⬤Crude oil (XTI) is pressing into a major technical ceiling as price reaches the $100-$101 zone, where a long-term descending channel and horizontal resistance converge. A spinning top candle has formed at this level, a classic signal of buyer-seller indecision. Despite the upward push, bulls have failed to establish firm control, raising the probability of a near-term reversal.
⬤The candle sequence confirms weakening momentum. The spinning top was followed by a weak continuation bar, with no meaningful range expansion, suggesting fading bullish conviction. Price remains capped below both resistance and the descending trendline. This mirrors the dynamic previously covered in WTI Oil Drops 2.3% as $100 Resistance Caps Upside, where the $95-$100 zone was identified as a structural ceiling.

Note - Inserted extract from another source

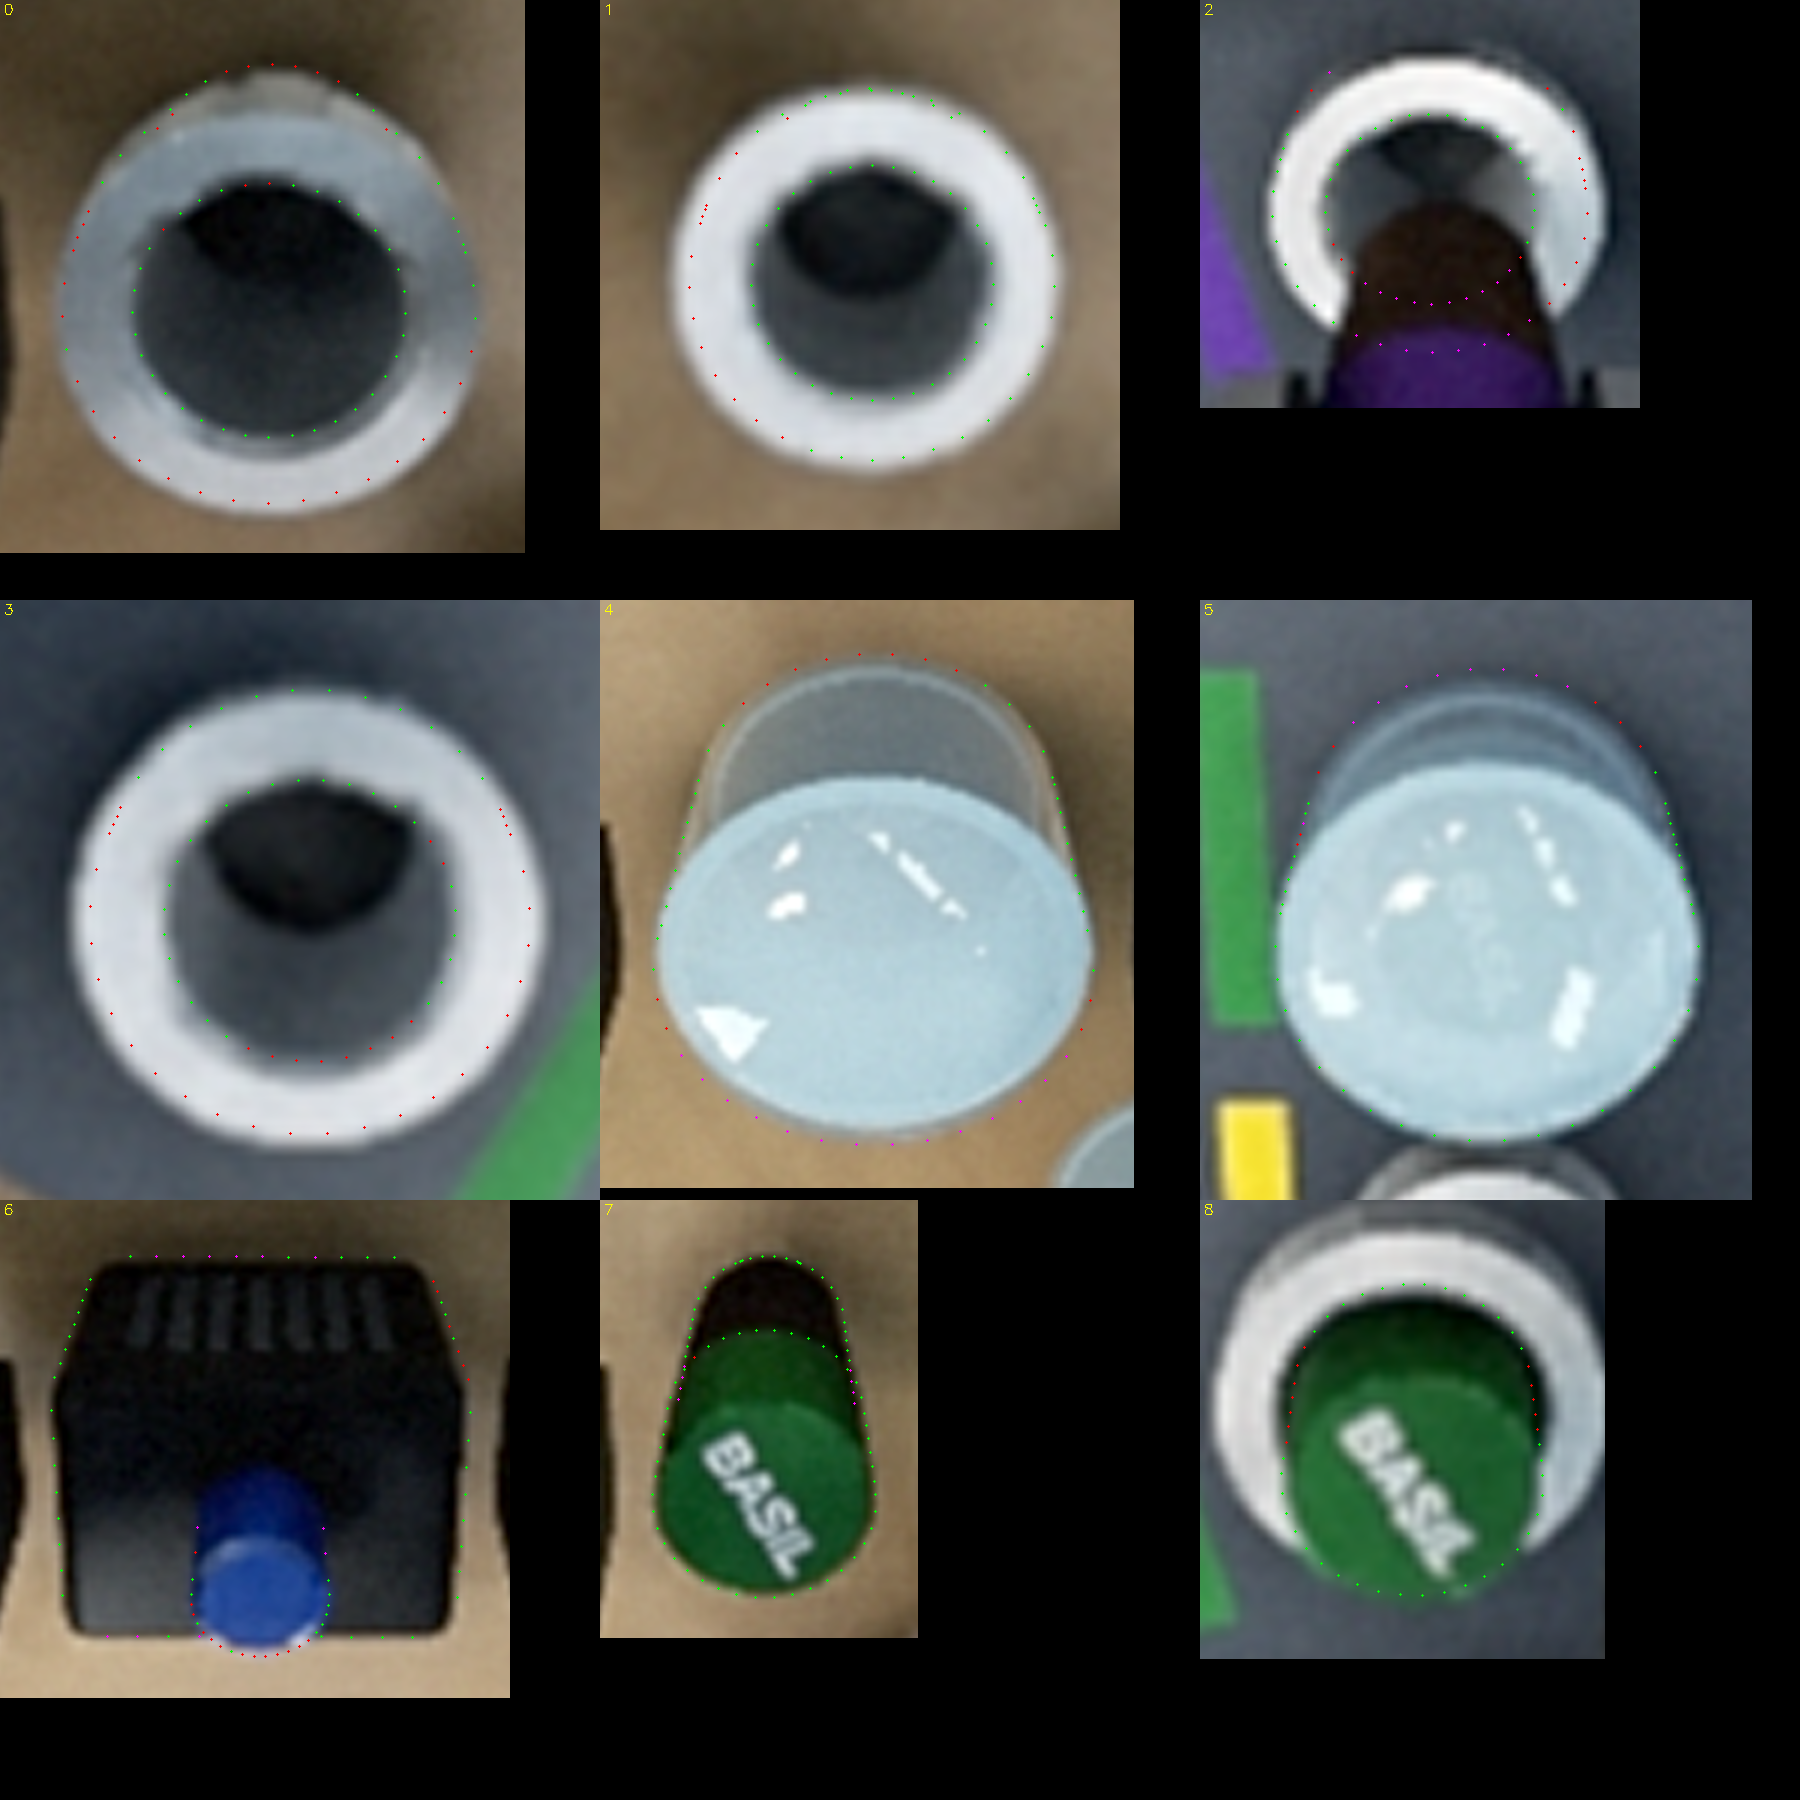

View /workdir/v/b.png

⬤XTI now sits at a genuine inflection point. A bullish resolution demands a strong weekly close above $101, which could open targets at $108, $120, and eventually $130. However, rejection risk is elevated. As detailed in WTI Crude Oil Falls 3.5% to $95 as Hormuz Tensions Ease, prior failed breakouts near $98-$100 confirmed sustained selling pressure at this zone.
⬤The combination of indecision candles, weak follow-through, and trendline resistance suggests this may be a distribution phase rather than a launchpad. Broader resistance dynamics have shaped prior turning points in crude, as outlined in WTI Oil Breaks $84: Key Resistance Levels in Focus. The $100-$101 reaction will likely define the next directional leg for XTI.